Subscribe to Grapevine Back to Grapevine page

  1. Cas says:

    I truly enjoyed this article. I recently found my self becoming and introvert due to Multiple Sclerosis. It has left me with cognitive issues, so I have problems keeping up with conversations. SO hence I have gone from extrovert to introvert!  Its not so bad really. I find I listen a lot more than I used to ,so hence I learn a lot more about people than I ever have. SO please extroverts, give us a break if you have some introvert acquaintances. We may have reasons why we are quiet beyond what you know, and it is really amazing to be in here watching and listening to the world around us..  

  2. Bernadette says:

    Thank you, Ian! I can relate to many of these things. I definitely prefer to express myself through writing and think of the best conversation lines … 3 hours after the conversation has ended!

  3. Margaret says:

    What a fascinating topic to open up within Soulseeds Ian. I see myself as somewhat of an introvert, wanting to express what is going on all the time in my head when in groups, but rarely getting the opportunity because someone else is more confident, quicker at popping the words into play, or lacking the confidence eventually to really try to speak when others are better at it. I will follow ths series with deep interest.

  4. Kellie says:

    You just made it okay to be an introvert!  Great piece. 

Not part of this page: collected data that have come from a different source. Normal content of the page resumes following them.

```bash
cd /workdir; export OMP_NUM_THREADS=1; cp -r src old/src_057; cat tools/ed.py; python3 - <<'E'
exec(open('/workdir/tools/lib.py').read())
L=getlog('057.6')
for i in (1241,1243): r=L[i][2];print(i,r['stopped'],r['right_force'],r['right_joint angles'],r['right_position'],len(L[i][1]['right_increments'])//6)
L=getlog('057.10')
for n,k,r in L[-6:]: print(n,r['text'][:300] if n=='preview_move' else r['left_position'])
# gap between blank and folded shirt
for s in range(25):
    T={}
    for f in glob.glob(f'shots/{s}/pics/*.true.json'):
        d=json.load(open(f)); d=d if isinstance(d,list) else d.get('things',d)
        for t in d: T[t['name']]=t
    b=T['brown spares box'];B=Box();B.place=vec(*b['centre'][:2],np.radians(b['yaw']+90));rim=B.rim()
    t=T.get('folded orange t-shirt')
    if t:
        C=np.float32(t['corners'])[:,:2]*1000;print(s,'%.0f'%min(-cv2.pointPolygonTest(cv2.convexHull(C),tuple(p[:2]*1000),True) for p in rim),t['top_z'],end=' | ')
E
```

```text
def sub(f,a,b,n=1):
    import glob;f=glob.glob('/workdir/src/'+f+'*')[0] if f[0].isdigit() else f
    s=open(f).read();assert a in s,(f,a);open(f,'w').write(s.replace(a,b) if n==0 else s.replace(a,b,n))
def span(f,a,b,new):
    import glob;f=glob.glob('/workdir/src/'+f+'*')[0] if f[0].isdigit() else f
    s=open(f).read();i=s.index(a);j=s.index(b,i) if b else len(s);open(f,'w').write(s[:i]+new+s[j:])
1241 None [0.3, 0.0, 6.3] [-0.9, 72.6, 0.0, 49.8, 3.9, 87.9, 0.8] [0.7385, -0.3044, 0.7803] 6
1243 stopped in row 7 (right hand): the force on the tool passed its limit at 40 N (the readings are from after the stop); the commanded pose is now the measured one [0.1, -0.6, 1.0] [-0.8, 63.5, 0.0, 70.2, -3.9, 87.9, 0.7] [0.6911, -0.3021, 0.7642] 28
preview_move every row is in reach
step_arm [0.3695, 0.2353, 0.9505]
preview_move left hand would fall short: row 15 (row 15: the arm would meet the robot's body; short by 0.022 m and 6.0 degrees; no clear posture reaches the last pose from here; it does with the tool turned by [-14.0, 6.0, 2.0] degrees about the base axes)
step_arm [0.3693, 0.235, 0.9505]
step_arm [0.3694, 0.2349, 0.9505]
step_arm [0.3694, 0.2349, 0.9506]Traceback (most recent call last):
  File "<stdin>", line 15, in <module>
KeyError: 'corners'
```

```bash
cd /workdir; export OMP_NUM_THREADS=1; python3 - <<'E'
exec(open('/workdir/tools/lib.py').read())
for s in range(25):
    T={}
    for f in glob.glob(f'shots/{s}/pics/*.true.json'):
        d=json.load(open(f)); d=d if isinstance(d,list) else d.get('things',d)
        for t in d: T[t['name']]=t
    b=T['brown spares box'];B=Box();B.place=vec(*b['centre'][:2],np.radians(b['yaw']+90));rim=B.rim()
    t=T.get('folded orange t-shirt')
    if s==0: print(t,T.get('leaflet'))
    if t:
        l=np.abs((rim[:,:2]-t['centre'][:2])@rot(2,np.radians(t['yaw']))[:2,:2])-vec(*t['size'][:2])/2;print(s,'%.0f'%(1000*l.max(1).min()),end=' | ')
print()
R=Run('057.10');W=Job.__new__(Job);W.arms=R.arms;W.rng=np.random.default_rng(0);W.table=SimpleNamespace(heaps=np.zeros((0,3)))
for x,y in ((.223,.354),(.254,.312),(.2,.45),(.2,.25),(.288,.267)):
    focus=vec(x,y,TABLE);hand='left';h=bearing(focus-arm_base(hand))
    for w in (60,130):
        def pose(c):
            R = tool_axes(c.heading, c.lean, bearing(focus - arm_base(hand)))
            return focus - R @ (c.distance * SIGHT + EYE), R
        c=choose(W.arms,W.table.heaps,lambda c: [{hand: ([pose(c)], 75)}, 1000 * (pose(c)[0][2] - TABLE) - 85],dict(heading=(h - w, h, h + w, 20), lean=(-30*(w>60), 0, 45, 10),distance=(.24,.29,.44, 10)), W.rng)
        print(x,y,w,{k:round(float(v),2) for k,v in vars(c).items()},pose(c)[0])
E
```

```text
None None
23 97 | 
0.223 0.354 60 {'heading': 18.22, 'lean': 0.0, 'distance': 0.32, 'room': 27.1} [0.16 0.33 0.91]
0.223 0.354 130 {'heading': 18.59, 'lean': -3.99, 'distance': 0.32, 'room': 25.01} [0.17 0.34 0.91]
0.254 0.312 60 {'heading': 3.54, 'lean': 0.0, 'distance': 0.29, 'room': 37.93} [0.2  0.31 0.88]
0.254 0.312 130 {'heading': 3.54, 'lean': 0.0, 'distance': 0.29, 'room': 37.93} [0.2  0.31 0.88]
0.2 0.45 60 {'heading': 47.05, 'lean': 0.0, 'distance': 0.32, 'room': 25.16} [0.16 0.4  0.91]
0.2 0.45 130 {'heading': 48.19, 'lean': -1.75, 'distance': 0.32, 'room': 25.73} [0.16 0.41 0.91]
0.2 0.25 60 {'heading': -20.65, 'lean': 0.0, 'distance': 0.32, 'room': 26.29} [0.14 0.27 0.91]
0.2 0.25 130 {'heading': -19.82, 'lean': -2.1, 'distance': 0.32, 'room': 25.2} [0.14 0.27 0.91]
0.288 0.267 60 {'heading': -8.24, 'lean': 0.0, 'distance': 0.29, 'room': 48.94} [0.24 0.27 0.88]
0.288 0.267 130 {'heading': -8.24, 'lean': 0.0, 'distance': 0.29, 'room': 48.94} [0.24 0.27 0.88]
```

  5. […] I wrote last week, I’m growing to accept being an introvert. But that doesn’t mean I can’t sometimes surprise […]

  6. KW says:

    Looking forward to more on the subject.  I wonder, what can an introvert do to help themselveswhen suffering from depression.  One of the remedies that others in health related fields is a strong emphasis in broadening one’s social life – get around more people, connect, make friends.  I started doing so because I felt something must be wrong w me if I don’t have more friends and socialize more.  But when I imagine myself sitting across from a friend or would be friend over lunch, I imagine a boring coversation as often is the case or the other person talks more about their interests.Only I do get lonely as I often feel I wish I had some closer friends I really connected w to talk to when I’m hurting and vice versa.  

  7. Kelli Roig says:

    THANK YOU! This describes me to a “T” and I’m so glad we’re talking about introverts openly. I wouldn’t be anything but an introvert, and enjoy my time alone.Namaste!

  8. Anonymous says:

    I am an introverted woman.  Sometimes I feel an enormous pressure to be  the quintessential  extrovert. I expend enormous amounts of energy maintaining a bubbly personality to avoid social awkwardness, and it’s excruciating.  After working with >/= 5 strangers in a day I  go home and ignore my phone/significant other and either read or just sit there quietly. I really appreciate this article because it helps me remember what I am,  that it’s ok and that I’m not the only one.  thanks

  9. Andrea says:

    I didn’t realize until just now that I am an introvert!  People express their beliefs that I am an extrovert , I think, because I am courageous in meetings and speak up for what I believe in – but they don’t know that it is usually after much contemplation and decision making that I am able to do this.  As a supervisor, I am one to go to the silent people to see what they think in lieu of more input from those who talk freely.  I thought the needing to be alone and the conversations in my head were anti-social behavior.  And yet I enjoy the company of a good friend and quiet small group conversation about a deep issue.   I feel better now about this whole thing and will be exploring it!  I believe I am fairly psychic (or pychic as Ian has said Jung calls it – hee hee) and would like to explore this side of me also.  Thanks, Ian!